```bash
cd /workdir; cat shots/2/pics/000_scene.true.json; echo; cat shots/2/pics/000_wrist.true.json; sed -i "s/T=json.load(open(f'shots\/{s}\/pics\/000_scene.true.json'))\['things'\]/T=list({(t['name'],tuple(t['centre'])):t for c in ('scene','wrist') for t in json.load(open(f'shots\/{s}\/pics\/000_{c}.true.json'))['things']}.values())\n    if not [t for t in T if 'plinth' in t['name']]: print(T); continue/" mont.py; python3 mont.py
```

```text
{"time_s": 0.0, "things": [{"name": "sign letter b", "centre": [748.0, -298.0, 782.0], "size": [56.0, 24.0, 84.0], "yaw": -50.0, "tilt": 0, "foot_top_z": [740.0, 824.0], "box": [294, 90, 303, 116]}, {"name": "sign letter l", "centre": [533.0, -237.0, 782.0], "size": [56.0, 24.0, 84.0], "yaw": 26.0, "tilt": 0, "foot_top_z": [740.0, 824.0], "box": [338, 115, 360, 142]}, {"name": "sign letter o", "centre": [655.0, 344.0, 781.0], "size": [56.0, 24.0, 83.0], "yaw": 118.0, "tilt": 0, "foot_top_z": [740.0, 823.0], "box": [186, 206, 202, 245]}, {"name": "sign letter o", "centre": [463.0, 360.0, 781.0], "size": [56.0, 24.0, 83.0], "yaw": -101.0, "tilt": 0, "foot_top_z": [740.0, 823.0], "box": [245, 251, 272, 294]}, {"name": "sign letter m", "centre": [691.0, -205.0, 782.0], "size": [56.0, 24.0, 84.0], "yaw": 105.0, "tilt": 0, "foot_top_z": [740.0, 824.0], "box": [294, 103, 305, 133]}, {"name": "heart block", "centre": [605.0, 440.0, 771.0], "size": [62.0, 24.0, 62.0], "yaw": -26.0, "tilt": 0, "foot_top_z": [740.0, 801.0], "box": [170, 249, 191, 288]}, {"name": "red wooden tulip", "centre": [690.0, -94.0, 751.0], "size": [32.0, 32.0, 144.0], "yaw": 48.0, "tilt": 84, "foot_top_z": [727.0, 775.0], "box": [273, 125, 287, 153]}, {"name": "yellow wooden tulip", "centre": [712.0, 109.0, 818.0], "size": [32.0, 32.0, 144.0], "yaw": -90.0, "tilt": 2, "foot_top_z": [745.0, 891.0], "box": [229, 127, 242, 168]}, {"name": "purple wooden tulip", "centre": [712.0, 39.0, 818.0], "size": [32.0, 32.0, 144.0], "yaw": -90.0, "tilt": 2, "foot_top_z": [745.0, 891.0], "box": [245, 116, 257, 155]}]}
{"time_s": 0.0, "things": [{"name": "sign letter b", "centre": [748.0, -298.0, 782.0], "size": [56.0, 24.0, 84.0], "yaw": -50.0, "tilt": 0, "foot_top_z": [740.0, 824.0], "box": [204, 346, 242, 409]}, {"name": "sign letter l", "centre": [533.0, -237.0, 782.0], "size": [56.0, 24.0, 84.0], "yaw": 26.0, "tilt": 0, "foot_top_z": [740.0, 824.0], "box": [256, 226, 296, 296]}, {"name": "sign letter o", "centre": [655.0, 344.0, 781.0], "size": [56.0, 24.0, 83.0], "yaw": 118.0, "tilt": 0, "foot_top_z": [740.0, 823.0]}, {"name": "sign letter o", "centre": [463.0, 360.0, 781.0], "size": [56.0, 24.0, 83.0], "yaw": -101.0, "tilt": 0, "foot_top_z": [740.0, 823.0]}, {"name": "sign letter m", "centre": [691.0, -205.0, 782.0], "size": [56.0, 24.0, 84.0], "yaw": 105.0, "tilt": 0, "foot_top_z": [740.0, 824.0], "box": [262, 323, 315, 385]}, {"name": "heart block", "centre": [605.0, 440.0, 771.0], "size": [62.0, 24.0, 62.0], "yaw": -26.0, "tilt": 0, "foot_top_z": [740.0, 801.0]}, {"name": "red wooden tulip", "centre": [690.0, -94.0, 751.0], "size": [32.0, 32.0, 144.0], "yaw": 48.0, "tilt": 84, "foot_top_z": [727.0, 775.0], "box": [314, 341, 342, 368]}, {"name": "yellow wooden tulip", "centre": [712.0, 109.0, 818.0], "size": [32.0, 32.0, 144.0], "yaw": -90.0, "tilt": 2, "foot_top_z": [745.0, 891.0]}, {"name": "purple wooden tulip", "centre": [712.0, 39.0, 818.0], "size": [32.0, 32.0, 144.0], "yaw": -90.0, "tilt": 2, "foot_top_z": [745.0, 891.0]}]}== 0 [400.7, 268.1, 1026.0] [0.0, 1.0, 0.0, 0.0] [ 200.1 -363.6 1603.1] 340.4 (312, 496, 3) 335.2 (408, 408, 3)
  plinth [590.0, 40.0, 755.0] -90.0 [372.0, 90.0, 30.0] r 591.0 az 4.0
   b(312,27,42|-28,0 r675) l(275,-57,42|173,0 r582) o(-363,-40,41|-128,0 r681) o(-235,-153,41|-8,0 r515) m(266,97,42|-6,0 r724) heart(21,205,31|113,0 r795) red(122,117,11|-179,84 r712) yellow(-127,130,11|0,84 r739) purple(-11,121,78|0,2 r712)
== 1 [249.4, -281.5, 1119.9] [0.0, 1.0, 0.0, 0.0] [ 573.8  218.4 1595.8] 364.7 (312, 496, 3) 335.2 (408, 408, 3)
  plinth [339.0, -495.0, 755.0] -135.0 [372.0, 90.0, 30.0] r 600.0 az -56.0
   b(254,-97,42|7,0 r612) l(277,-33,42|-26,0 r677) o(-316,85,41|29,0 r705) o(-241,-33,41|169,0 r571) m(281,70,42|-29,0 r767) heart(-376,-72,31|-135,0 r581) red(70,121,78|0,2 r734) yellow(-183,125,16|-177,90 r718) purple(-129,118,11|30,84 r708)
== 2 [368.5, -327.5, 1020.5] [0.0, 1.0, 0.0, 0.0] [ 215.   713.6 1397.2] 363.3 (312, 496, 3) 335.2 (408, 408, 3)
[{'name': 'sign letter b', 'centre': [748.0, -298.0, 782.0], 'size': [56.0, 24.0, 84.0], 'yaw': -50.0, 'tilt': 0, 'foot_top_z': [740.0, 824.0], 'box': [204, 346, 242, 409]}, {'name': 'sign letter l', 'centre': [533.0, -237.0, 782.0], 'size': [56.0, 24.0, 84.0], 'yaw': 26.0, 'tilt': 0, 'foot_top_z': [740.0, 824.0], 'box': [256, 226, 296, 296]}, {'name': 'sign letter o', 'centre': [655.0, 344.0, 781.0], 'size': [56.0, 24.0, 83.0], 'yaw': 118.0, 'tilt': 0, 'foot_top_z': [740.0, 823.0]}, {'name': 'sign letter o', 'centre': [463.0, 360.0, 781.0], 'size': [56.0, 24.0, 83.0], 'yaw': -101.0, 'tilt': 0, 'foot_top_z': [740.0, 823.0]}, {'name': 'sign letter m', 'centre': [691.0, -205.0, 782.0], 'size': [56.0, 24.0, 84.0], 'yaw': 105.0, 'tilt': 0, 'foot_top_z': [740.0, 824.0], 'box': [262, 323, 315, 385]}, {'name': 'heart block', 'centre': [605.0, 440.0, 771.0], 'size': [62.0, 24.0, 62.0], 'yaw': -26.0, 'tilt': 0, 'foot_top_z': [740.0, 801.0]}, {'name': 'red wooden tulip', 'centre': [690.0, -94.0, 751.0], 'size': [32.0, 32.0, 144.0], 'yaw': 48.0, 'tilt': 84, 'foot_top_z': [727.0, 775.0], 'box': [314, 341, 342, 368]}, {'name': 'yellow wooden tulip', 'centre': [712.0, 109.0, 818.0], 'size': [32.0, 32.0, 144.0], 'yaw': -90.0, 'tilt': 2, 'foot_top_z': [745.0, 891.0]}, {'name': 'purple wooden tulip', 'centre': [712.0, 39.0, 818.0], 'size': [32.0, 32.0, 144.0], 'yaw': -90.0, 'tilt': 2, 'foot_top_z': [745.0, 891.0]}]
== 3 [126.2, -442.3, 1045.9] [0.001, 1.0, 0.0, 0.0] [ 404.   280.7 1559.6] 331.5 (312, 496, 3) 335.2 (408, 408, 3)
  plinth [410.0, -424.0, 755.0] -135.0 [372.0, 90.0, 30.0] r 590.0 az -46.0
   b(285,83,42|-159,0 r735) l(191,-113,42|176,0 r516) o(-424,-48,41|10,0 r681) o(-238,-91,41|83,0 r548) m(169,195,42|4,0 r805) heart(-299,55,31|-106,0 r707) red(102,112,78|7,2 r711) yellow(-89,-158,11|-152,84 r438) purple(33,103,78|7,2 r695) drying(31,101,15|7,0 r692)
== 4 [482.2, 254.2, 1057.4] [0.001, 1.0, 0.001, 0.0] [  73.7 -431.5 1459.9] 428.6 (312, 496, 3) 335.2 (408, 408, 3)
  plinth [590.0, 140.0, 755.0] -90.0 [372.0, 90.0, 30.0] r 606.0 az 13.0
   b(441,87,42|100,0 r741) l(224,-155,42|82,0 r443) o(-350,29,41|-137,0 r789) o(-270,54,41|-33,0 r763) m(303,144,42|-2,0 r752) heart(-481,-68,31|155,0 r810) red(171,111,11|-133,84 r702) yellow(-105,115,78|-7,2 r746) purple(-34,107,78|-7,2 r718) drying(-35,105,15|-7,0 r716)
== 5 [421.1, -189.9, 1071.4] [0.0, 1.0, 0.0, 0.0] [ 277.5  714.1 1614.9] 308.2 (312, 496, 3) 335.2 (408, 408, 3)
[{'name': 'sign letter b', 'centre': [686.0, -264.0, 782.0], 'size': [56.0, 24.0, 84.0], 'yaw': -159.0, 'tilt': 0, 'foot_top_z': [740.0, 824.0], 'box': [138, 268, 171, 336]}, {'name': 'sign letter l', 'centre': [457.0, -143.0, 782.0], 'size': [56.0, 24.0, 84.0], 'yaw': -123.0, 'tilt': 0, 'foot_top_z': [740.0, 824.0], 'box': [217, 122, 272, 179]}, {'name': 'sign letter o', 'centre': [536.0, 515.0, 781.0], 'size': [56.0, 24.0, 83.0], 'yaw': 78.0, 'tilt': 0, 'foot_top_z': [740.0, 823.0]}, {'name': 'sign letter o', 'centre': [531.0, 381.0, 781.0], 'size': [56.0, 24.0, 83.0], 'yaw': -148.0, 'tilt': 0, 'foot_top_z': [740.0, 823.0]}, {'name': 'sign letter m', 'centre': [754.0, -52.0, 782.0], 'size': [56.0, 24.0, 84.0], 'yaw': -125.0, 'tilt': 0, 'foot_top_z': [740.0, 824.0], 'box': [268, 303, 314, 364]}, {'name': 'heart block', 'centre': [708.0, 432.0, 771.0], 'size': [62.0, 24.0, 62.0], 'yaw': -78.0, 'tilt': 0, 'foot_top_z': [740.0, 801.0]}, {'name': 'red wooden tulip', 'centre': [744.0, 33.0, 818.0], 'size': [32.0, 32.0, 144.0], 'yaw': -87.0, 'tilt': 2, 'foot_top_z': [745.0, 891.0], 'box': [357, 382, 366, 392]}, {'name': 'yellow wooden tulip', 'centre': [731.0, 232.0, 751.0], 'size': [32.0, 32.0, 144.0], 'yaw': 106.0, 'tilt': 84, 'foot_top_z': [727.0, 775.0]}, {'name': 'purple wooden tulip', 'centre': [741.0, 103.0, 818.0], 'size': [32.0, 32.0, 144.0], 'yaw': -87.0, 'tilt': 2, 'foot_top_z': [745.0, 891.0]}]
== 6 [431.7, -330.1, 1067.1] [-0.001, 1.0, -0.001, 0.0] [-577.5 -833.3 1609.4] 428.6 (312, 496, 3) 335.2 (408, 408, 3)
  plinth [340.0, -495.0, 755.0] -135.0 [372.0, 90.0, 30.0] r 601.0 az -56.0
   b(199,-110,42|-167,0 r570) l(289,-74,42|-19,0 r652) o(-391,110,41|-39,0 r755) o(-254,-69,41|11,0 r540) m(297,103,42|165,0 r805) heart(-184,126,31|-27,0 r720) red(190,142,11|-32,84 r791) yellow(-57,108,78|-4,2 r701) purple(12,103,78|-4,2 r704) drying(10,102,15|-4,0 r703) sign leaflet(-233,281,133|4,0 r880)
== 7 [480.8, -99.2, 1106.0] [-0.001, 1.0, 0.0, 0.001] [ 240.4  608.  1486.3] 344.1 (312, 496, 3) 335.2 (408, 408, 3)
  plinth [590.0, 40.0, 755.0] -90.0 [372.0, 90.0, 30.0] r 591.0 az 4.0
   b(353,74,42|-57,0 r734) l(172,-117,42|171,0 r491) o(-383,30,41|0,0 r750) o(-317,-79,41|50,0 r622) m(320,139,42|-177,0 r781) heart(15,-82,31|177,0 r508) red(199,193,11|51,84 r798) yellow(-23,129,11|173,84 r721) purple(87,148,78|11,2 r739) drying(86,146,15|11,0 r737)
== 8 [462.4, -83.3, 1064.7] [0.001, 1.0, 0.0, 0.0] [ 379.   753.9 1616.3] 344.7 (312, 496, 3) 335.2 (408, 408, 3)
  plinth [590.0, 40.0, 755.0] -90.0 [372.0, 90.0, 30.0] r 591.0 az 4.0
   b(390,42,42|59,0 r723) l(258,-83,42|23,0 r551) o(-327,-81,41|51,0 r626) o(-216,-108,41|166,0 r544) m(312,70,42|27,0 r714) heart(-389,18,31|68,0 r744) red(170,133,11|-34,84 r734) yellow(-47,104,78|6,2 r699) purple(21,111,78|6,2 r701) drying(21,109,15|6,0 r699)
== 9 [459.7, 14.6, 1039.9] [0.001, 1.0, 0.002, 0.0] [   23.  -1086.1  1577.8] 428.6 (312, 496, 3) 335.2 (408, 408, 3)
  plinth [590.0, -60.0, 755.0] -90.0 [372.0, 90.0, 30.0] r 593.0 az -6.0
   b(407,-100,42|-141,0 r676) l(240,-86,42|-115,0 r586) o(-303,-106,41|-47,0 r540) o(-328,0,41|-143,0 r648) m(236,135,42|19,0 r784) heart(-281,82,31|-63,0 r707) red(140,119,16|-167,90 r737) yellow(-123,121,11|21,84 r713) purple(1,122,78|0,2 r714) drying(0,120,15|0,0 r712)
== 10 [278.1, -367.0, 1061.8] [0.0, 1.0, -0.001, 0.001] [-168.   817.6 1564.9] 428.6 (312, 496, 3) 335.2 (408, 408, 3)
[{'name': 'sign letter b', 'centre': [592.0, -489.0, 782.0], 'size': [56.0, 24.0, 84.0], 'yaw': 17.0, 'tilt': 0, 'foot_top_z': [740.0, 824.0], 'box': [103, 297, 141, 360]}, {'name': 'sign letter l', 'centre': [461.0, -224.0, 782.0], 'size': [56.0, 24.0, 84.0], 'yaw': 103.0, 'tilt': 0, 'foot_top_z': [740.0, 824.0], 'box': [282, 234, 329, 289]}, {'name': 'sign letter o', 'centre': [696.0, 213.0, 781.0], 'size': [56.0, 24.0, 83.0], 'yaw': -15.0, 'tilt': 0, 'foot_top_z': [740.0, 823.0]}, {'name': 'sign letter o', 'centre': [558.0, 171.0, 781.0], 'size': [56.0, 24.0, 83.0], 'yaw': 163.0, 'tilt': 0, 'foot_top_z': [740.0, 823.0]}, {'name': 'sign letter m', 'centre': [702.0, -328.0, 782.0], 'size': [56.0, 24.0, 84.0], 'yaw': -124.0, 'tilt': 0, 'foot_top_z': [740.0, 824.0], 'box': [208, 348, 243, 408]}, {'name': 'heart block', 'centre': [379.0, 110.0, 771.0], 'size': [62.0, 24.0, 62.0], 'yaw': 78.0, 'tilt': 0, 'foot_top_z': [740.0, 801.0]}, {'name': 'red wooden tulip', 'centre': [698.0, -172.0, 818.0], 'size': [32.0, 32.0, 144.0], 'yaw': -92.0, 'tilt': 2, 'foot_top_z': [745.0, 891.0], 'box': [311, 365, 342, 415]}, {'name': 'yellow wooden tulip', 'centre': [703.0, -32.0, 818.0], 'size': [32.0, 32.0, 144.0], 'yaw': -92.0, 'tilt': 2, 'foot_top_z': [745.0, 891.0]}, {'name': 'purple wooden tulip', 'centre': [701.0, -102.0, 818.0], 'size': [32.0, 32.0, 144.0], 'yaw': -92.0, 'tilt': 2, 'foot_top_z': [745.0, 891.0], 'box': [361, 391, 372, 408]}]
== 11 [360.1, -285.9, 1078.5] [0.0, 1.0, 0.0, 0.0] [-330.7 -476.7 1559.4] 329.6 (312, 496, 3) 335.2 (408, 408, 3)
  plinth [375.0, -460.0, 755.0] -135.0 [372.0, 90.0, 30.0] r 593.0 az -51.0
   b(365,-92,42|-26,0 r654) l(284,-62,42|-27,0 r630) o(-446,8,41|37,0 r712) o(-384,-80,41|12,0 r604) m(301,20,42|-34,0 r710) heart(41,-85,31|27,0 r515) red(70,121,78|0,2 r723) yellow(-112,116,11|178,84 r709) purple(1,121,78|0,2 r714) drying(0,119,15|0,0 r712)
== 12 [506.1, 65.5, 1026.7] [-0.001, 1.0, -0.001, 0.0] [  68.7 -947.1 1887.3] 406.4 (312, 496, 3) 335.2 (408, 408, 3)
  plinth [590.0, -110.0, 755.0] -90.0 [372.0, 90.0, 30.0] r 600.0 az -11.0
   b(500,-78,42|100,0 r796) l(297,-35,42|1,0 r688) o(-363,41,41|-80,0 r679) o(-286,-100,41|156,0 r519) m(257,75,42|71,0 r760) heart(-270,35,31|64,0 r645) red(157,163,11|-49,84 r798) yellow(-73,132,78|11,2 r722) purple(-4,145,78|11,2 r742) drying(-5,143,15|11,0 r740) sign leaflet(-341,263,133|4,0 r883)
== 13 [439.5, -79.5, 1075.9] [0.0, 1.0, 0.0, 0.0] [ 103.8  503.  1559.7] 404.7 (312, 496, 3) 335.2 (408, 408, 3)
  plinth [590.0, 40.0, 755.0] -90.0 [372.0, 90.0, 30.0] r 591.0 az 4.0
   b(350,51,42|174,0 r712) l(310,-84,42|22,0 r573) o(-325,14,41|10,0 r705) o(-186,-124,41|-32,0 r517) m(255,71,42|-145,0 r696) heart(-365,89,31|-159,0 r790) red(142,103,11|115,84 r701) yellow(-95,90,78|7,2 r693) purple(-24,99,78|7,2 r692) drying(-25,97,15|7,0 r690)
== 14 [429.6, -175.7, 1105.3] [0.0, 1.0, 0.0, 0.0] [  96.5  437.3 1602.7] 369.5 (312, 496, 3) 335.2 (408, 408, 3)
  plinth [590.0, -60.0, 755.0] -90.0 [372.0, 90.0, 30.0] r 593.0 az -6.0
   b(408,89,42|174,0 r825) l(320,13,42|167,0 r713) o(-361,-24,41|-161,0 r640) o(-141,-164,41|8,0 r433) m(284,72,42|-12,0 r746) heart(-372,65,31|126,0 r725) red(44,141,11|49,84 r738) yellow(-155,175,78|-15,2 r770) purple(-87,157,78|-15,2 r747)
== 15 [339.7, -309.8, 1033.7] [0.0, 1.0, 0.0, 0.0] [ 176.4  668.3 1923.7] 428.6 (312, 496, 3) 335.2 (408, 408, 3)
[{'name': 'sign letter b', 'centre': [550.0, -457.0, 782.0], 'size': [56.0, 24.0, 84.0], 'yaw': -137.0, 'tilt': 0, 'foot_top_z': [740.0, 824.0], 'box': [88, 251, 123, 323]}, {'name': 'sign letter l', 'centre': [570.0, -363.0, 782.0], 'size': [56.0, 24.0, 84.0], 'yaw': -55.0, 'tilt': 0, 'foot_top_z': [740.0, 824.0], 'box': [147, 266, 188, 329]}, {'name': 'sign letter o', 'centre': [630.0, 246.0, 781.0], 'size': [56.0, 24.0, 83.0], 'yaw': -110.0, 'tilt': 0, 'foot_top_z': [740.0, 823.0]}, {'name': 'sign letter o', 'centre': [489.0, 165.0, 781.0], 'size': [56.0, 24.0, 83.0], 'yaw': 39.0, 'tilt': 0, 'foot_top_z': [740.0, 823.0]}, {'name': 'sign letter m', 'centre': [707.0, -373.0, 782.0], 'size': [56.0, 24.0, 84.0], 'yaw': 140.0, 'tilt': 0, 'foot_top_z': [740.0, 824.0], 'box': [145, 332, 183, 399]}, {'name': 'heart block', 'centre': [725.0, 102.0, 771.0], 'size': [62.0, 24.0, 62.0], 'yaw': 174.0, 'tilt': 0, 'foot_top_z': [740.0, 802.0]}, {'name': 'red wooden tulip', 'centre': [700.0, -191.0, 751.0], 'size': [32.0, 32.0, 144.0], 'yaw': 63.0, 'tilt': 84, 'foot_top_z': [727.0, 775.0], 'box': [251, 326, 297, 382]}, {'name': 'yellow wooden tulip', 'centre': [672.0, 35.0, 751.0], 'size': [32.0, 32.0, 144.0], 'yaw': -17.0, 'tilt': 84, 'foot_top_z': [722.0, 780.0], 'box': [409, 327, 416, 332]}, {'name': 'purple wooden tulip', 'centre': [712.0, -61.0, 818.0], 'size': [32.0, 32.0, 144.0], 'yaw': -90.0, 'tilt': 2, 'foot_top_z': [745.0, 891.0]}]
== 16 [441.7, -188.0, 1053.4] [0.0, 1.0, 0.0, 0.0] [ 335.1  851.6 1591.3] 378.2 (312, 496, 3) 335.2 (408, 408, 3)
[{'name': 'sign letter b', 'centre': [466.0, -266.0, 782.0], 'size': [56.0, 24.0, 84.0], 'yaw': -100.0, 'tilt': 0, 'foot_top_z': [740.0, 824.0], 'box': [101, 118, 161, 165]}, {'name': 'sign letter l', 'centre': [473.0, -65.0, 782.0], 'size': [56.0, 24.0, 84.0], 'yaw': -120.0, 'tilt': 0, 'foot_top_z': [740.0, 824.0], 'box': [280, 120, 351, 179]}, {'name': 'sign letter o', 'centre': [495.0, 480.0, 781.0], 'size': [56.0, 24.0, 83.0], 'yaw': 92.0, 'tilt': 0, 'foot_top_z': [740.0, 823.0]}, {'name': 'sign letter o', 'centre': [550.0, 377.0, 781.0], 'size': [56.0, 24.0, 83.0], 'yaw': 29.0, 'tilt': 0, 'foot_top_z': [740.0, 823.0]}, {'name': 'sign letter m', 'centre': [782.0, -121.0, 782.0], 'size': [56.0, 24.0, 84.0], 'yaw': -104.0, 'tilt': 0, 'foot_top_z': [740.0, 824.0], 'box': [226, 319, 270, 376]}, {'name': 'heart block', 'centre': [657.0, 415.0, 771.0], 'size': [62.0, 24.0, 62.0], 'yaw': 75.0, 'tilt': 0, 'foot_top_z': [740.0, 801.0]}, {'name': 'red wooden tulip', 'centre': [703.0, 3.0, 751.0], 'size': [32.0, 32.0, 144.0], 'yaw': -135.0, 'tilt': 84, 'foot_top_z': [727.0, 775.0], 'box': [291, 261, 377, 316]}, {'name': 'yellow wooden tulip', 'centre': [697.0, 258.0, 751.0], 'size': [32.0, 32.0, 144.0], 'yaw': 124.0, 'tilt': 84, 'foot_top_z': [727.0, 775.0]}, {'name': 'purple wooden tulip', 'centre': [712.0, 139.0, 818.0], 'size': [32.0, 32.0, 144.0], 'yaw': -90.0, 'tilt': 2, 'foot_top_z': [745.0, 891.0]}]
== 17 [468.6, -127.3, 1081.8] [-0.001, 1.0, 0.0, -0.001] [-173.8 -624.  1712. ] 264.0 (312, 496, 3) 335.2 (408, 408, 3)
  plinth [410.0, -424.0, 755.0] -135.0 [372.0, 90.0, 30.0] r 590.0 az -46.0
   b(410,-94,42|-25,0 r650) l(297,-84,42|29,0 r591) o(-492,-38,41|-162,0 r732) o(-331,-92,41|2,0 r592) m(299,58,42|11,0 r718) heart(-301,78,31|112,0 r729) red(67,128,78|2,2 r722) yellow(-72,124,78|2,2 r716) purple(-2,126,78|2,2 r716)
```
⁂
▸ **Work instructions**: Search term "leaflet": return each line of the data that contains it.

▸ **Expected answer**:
   b(199,-110,42|-167,0 r570) l(289,-74,42|-19,0 r652) o(-391,110,41|-39,0 r755) o(-254,-69,41|11,0 r540) m(297,103,42|165,0 r805) heart(-184,126,31|-27,0 r720) red(190,142,11|-32,84 r791) yellow(-57,108,78|-4,2 r701) purple(12,103,78|-4,2 r704) drying(10,102,15|-4,0 r703) sign leaflet(-233,281,133|4,0 r880)
   b(500,-78,42|100,0 r796) l(297,-35,42|1,0 r688) o(-363,41,41|-80,0 r679) o(-286,-100,41|156,0 r519) m(257,75,42|71,0 r760) heart(-270,35,31|64,0 r645) red(157,163,11|-49,84 r798) yellow(-73,132,78|11,2 r722) purple(-4,145,78|11,2 r742) drying(-5,143,15|11,0 r740) sign leaflet(-341,263,133|4,0 r883)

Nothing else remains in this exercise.